Always a Race
I set the spaceship on course to the universe’s most delicious edible and maxed out the engines. “Treat of the ages, here I come.” I had been waiting for it long enough.
“What’s up? Are you down for a race?” — The communicator went alive.
“It looks like he got the coordinates too,” I thought to myself while tracing his coordinates. “Shut up, Eddie. You are parsecs behind me; keep dreaming.”
“We’ll see,” — I heard a familiar noise of his Marta’s boost engine starting up.
“Did you get your hands on that illegal fuel? I’m impressed.”
“You don’t know the half of it. This is going to be interesting!”
I have never allowed Eddie to get the best of me, and I am not going to start today. “Marcus, look for shortcuts, ignore safety restrictions,” I commanded the computer.
“I have found a faster route through Amanda’s asteroid belt that will save six hours and twenty-four minutes. New ETA is in fifteen hours, forty-seven minutes. Do you want to follow it?” — The computer responded immediately.
“Yes. Go for it,” I replied.
“This will make sure that Eddie will never catch up with me,” I thought to myself as I smiled.
“Reaching the asteroid belt in 30 minutes,” Marcus roughly interrupted my nap. “Please, move to the pilot seat and be prepared to use the manual control.”
“Did it kick in?” — Eddie interrupted.
“What? What are you talking about?” Then I felt a sudden, painful sensation in my stomach. “Ahhh!”
“About time,” Eddie commented. “Do you remember that smoothie we drank at the port?”
“Crap! You poisoned me, you sleazy bastard!”
“Yeah. FYI, you have 24 hours to live,” Eddie chuckled. “Ask Marcus if you don’t believe me. The antidote is at the port in a storage box under your name. You can still get to it in time if you turn around.”
I disabled the communicator and injected myself with a painkiller shot I grabbed from the medicine compartment. “Marcus, full power to the engines,” I said while engaging the manual control mode.

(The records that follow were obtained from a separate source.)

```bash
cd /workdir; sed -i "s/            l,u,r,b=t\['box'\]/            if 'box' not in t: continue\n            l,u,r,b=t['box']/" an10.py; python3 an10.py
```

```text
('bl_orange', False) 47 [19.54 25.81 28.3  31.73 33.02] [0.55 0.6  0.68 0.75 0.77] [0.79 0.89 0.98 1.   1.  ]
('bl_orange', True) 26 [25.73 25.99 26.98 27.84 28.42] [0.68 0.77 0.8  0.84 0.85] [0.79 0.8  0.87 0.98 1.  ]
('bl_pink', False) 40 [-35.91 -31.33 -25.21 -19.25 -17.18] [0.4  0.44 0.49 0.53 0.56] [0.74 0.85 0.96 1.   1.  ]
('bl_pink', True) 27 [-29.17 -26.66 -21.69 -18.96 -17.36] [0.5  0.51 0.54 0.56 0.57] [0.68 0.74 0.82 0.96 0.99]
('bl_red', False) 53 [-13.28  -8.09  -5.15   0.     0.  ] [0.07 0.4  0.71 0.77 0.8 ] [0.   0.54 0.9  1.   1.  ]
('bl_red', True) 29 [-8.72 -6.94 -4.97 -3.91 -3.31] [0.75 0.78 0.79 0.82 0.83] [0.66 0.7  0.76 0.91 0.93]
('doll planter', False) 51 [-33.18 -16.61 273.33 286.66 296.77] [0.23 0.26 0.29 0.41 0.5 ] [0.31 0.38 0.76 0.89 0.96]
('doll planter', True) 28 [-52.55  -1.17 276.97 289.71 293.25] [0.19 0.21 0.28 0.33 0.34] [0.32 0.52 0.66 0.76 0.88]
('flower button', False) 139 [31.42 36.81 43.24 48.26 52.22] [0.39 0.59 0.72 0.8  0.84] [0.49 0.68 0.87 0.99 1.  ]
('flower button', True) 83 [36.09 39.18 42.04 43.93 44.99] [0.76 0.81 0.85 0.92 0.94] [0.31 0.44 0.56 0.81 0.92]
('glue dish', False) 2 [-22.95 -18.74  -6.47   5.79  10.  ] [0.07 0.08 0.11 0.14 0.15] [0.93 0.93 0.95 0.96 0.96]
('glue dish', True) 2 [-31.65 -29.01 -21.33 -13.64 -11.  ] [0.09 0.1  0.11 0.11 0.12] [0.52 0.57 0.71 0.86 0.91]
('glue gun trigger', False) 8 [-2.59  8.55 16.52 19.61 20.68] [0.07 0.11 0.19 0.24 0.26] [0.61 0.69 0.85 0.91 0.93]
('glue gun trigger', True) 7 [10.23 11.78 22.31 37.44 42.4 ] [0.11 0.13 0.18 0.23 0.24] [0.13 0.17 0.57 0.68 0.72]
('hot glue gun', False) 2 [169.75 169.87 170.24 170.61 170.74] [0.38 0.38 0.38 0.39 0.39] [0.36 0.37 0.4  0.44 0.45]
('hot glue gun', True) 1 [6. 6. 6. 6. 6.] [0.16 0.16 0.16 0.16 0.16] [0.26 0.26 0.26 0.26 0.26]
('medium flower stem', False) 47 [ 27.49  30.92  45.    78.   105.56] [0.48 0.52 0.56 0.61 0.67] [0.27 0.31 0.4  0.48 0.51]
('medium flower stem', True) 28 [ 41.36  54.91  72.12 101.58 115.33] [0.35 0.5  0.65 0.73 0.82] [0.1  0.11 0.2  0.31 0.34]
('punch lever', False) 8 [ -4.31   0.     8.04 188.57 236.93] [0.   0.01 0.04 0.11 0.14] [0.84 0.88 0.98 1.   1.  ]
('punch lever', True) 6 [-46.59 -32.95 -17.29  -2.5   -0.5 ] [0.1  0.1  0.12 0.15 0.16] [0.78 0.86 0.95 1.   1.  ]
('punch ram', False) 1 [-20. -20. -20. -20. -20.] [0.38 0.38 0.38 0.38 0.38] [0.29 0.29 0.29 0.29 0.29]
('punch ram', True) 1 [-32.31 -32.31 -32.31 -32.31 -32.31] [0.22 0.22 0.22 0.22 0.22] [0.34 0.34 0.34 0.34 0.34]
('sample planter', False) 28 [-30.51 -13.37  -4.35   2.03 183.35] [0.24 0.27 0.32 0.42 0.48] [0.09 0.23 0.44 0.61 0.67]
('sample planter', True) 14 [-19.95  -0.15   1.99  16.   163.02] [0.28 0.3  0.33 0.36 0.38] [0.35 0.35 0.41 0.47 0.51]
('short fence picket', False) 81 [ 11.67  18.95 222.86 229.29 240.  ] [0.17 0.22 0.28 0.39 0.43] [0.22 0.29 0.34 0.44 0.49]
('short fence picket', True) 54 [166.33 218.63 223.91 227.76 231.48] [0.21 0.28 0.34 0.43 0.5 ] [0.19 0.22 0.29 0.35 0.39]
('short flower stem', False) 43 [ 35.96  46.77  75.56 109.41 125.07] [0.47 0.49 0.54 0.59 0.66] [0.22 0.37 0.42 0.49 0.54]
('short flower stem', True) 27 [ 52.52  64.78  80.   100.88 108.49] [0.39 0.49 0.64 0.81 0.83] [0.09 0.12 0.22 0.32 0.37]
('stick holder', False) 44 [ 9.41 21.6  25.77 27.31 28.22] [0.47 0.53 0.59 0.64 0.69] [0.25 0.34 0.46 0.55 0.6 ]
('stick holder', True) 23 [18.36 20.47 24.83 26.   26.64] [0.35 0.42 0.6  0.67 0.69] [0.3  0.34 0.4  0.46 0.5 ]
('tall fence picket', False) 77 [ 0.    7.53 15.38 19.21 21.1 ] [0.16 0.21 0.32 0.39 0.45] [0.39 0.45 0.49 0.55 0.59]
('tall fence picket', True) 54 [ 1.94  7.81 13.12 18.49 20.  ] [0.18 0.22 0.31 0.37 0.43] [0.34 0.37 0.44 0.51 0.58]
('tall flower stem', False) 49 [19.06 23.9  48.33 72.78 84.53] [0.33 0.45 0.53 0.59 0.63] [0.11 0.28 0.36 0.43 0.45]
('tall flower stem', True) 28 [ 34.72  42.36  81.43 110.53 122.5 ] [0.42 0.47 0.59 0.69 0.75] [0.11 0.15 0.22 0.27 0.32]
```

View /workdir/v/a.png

Maneuvering through asteroids wasn’t as stressful as I anticipated. I had already crossed about two-thirds of the belt when I was blinded by a bright explosion by mine right. Marcus immediately traced the rocket that caused the explosion and zoomed in on it. “The last thing I need right now,” I noticed a familiar emblem, “is for some jockeys to prank around here with rockets!” Right this second, I saw an asteroid fragment flying at me. “Shit! I’m still in manual mode!” I turned the ship to the direction perpendicular to the rock trajectory and… impact.
Marcus tried to stabilize the ship. “Engine damaged. Overriding manual mode. Engaging in safety protocol.”
The right engine was damaged. I activated the service bot to assess the severity. The driver was slightly misplaced, I moved the bot inside and explored the contact panel. It looked fine except for one damaged wire leading from the driver. “Cheap Martian tech!” After quickly patching it, I ran the driver self-diagnostic and let the bot to examine and fix external damage in autonomous mode.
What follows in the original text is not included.